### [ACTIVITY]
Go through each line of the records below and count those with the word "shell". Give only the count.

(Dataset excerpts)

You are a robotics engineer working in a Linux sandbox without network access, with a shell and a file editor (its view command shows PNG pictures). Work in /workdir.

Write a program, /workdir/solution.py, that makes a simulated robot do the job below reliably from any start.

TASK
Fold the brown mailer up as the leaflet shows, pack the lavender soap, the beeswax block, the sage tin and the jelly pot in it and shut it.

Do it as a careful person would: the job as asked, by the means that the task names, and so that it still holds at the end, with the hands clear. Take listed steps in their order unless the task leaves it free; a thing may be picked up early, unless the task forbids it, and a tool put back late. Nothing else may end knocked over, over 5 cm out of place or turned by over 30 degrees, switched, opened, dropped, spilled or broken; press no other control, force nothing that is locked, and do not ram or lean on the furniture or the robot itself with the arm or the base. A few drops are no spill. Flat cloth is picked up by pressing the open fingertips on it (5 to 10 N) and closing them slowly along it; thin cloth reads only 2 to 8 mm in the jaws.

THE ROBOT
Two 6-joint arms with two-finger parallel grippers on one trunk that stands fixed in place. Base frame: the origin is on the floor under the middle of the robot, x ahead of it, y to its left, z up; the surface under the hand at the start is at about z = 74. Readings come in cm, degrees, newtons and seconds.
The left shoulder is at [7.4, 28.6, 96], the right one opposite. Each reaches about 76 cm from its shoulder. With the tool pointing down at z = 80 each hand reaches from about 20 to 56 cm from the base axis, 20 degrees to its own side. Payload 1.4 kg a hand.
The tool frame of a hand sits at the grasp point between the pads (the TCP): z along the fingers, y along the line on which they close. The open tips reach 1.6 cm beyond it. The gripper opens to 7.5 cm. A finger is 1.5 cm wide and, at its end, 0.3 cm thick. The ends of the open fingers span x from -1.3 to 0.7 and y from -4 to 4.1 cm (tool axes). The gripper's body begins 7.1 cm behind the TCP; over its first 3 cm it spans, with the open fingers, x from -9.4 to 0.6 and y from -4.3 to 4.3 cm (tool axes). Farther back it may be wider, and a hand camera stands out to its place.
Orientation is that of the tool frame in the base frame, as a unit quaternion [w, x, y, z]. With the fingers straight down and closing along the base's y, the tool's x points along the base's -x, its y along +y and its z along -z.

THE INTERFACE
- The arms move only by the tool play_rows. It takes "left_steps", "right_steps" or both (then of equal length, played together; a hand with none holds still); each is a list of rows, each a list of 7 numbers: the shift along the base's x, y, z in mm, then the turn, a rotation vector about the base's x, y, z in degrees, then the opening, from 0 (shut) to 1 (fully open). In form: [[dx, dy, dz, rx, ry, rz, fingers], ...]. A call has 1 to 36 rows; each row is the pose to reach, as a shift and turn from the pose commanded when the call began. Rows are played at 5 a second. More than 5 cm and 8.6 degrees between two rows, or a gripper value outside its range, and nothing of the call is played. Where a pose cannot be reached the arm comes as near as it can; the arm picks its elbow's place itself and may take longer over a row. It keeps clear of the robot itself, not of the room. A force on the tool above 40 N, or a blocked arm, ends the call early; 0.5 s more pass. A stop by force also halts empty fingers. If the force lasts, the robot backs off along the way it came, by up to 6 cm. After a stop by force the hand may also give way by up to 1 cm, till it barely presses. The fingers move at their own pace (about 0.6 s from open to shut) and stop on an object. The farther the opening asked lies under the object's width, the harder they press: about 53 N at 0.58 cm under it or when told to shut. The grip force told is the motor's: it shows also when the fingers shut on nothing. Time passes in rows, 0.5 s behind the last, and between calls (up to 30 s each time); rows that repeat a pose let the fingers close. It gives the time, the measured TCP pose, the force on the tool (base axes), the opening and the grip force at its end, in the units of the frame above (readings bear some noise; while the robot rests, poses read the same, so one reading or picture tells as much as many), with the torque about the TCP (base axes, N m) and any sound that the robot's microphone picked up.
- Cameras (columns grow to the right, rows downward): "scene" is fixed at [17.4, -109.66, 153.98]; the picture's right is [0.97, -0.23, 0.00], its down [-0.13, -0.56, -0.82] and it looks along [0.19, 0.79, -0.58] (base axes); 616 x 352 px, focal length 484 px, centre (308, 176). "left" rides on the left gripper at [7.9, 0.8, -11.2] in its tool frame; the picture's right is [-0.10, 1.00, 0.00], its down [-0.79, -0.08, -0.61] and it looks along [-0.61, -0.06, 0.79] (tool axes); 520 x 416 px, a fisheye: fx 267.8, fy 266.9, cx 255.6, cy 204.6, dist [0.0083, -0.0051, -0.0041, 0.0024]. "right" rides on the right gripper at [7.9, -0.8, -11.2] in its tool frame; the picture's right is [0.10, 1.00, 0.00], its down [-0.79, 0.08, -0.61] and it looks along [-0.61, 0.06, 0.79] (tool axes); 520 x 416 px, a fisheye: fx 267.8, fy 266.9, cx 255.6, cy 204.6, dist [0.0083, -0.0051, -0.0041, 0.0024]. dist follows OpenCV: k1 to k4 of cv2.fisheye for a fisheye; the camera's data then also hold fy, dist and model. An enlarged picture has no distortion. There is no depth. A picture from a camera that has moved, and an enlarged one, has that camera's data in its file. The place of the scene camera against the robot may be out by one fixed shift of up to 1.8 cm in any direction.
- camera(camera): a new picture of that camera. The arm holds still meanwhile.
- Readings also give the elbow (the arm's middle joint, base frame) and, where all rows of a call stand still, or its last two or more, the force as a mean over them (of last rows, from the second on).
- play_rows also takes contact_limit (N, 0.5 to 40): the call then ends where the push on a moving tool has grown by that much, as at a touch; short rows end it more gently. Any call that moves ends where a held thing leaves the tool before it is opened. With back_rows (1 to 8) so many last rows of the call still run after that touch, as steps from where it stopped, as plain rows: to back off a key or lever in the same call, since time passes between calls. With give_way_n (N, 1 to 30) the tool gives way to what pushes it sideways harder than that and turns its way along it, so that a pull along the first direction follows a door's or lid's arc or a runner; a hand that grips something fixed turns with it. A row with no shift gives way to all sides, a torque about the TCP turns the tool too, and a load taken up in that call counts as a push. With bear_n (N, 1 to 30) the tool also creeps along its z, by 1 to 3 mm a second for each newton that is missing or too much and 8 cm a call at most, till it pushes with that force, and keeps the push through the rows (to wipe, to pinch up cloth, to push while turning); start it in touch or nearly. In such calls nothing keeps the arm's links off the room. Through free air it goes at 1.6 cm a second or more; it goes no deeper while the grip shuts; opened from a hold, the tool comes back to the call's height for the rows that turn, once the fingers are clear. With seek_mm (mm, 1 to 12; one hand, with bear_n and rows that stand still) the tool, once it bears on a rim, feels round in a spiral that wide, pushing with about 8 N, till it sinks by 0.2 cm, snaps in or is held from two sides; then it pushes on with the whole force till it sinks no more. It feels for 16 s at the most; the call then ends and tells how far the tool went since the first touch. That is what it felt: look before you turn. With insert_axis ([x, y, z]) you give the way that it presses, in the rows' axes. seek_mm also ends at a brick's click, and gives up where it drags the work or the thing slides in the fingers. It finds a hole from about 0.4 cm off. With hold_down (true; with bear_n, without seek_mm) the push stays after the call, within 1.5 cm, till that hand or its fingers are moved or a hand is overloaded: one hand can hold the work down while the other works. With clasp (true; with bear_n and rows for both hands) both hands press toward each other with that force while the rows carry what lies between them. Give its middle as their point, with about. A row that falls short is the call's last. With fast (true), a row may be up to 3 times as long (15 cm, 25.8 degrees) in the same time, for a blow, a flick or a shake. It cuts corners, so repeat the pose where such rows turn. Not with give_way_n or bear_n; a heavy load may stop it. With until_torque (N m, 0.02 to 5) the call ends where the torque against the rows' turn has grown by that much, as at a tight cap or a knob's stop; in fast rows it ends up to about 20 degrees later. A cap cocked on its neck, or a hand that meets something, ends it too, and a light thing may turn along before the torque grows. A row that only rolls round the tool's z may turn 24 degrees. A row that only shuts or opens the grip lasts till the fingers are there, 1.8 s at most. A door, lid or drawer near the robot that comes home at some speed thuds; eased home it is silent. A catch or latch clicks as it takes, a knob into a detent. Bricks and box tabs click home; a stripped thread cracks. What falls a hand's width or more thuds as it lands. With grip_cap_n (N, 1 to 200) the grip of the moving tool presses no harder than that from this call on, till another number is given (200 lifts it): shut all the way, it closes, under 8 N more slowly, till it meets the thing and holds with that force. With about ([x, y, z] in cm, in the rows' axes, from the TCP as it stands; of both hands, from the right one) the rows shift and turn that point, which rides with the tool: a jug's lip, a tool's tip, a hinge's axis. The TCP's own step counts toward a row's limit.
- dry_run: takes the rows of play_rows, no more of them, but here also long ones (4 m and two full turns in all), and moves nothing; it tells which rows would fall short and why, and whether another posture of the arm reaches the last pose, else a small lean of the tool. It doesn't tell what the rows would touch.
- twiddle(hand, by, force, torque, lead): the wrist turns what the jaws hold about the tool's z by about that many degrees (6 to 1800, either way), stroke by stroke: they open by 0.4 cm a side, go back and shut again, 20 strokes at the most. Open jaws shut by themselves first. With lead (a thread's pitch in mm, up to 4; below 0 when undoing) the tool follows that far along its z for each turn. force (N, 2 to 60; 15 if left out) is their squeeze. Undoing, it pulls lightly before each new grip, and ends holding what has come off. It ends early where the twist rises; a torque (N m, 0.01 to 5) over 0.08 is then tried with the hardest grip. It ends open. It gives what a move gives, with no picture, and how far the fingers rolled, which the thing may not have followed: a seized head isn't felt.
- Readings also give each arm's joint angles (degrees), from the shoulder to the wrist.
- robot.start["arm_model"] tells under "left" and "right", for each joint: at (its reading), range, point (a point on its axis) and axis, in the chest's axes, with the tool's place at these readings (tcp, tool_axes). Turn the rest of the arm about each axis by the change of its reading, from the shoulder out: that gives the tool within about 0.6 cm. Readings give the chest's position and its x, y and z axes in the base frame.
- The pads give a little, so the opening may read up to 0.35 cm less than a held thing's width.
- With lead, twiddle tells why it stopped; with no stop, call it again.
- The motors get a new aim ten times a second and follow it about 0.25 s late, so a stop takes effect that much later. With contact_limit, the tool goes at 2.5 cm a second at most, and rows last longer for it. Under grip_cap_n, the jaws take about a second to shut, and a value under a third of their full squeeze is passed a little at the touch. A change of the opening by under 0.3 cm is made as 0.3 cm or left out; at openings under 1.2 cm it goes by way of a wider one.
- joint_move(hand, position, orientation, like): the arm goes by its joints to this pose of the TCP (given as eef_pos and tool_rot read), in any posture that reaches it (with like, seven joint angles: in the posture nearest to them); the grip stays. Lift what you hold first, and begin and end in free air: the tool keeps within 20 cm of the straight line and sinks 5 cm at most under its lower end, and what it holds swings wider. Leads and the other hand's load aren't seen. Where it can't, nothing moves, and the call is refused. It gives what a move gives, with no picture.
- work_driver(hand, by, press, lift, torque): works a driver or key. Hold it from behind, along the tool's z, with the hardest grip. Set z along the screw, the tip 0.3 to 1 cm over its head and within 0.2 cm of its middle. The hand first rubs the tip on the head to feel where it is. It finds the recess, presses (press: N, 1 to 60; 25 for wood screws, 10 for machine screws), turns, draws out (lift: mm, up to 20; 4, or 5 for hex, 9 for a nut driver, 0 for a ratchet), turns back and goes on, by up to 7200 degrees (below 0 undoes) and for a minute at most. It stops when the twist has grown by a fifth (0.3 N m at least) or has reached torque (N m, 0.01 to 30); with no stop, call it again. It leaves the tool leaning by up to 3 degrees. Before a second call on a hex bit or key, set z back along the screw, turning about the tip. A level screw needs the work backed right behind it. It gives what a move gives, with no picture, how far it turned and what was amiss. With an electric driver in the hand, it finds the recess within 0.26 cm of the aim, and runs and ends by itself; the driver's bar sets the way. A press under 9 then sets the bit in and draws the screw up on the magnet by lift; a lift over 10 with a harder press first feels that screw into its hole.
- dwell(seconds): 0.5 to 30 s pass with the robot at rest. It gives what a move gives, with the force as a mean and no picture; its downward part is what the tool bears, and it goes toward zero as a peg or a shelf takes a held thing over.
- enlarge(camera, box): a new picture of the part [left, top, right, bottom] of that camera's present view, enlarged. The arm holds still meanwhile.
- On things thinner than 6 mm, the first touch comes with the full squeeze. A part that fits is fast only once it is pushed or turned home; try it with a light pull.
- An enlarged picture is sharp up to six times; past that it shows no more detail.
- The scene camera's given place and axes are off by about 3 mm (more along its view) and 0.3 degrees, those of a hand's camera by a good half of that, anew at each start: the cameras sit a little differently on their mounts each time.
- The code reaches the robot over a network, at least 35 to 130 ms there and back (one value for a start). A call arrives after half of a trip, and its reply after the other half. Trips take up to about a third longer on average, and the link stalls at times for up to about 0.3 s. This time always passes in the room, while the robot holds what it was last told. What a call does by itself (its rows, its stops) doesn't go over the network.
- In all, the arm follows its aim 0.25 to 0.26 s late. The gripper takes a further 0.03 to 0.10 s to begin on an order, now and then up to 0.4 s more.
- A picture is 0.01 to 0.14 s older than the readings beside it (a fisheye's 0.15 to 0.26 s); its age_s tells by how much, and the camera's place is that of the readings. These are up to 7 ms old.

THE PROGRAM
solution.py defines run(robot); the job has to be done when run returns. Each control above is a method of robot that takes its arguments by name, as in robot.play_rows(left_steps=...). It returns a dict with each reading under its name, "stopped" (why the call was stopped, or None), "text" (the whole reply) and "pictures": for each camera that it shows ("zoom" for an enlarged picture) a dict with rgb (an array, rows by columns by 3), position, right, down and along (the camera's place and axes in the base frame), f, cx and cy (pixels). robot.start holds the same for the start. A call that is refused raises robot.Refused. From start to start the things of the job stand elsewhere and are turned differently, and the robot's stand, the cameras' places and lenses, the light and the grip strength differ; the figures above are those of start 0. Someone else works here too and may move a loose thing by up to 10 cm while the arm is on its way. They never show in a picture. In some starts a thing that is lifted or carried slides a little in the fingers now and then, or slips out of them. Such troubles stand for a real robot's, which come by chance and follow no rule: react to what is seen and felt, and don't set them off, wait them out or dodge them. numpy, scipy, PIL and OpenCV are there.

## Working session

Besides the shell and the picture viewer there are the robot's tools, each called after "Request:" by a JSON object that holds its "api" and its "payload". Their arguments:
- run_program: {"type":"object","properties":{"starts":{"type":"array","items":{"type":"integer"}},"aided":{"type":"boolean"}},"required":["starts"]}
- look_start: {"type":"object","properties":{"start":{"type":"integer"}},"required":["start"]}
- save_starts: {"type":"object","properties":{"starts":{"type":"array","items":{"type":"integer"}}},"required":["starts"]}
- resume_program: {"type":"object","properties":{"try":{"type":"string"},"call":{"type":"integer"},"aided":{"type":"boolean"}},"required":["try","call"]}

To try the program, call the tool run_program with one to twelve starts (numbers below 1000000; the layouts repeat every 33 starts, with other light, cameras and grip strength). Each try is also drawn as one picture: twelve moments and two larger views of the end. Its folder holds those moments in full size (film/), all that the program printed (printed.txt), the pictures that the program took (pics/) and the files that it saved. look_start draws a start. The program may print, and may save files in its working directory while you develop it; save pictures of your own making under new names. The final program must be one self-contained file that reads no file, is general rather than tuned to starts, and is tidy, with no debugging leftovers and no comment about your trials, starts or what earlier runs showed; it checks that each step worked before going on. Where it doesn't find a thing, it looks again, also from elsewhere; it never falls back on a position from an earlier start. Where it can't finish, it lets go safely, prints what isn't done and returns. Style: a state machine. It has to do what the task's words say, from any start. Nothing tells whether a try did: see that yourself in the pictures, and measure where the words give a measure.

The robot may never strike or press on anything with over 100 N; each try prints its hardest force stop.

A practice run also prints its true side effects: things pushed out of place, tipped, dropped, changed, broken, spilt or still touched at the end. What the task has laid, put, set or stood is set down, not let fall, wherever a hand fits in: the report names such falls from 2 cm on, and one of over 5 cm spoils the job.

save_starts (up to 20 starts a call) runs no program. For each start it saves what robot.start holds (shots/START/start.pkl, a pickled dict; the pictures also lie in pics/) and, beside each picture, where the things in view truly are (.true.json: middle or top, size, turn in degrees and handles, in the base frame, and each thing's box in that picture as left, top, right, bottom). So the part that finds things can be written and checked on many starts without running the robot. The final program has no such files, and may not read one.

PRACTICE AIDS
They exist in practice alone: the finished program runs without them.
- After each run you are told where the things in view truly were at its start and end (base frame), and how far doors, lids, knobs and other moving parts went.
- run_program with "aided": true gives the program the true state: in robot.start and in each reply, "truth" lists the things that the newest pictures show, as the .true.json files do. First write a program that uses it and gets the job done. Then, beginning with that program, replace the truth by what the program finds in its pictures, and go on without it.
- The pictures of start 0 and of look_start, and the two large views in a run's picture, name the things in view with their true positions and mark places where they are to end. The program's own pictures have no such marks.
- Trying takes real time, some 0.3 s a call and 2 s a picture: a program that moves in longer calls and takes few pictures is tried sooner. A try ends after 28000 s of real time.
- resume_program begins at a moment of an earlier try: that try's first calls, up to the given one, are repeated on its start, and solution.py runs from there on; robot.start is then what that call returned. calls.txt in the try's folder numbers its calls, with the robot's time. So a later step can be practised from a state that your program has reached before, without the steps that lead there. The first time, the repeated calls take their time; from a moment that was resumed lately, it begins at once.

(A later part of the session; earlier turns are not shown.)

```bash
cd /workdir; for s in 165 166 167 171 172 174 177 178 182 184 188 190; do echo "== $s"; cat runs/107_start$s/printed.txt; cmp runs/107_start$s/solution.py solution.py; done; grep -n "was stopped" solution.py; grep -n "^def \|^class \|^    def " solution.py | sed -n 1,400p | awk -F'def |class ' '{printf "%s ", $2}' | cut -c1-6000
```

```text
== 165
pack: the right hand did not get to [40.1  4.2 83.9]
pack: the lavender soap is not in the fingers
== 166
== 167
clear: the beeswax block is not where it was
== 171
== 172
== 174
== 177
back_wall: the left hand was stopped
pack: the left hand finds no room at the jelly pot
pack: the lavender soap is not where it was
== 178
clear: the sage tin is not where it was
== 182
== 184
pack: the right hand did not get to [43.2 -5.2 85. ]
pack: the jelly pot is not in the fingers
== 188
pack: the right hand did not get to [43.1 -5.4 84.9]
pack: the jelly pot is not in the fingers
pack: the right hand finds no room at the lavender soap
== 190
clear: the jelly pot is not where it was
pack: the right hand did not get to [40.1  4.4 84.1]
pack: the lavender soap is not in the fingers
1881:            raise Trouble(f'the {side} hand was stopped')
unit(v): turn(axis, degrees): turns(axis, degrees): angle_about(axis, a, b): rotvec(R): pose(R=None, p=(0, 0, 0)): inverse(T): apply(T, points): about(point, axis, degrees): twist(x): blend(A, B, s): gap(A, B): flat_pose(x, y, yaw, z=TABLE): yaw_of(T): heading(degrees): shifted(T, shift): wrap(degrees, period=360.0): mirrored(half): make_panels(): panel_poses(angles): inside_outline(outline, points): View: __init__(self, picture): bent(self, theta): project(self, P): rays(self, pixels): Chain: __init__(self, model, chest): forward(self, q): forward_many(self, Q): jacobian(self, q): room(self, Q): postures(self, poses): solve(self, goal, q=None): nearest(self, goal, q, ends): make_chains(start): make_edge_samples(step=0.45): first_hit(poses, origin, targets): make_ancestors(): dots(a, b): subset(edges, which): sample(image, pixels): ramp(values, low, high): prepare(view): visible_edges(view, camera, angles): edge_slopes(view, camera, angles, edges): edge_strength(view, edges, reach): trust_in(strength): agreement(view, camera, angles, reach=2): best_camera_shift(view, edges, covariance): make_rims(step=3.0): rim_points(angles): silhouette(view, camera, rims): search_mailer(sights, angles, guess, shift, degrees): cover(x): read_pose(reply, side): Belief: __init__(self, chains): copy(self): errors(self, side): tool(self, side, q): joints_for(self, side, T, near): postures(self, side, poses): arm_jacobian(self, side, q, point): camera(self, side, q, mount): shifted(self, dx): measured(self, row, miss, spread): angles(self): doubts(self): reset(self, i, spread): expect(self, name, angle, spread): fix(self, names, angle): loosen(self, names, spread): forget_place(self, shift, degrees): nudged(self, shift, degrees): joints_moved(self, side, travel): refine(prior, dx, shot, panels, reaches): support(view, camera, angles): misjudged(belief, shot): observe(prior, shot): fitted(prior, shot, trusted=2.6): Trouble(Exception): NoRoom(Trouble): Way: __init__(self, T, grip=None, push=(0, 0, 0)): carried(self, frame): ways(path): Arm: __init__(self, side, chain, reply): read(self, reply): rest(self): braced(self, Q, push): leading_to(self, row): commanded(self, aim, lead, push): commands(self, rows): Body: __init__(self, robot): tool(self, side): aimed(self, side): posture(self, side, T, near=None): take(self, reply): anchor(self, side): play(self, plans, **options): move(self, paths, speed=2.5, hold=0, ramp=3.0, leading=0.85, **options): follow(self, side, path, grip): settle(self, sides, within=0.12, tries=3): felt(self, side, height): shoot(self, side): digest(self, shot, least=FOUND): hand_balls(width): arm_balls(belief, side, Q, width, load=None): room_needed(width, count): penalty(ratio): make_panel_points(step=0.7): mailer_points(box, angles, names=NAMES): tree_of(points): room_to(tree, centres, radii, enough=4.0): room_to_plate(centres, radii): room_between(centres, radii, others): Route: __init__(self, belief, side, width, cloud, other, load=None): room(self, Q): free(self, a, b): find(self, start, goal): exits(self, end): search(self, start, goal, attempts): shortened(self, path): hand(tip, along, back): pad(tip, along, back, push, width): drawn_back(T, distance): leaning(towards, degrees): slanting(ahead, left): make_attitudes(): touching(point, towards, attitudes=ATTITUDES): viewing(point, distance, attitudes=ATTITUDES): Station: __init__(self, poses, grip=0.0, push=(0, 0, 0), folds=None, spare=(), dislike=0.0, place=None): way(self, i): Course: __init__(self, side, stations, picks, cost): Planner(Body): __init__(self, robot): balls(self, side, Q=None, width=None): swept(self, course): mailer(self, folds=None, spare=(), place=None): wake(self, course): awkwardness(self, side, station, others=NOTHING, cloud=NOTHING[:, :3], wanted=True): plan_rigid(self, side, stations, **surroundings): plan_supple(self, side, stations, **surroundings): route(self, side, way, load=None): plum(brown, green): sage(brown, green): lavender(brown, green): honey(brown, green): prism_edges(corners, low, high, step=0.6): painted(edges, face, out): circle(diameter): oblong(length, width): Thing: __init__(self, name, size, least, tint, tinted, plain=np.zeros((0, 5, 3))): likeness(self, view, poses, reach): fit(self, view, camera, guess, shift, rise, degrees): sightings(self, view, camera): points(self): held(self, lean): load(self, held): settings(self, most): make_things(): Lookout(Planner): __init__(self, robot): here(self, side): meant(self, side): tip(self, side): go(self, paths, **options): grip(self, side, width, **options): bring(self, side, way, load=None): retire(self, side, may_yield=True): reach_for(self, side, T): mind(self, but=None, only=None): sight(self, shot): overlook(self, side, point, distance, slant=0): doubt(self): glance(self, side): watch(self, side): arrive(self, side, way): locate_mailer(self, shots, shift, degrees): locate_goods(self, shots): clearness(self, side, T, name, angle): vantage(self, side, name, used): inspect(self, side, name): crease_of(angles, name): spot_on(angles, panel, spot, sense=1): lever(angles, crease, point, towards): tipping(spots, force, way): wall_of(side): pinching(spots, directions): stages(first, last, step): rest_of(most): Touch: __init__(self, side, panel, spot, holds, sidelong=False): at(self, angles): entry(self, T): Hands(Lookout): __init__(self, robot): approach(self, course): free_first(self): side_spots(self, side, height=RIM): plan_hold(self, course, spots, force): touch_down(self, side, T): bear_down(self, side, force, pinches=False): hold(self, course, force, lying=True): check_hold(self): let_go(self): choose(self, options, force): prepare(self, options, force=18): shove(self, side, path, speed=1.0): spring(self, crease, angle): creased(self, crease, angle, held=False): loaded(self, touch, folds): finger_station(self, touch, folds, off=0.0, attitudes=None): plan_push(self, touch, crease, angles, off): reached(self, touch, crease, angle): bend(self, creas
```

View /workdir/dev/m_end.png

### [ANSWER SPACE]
2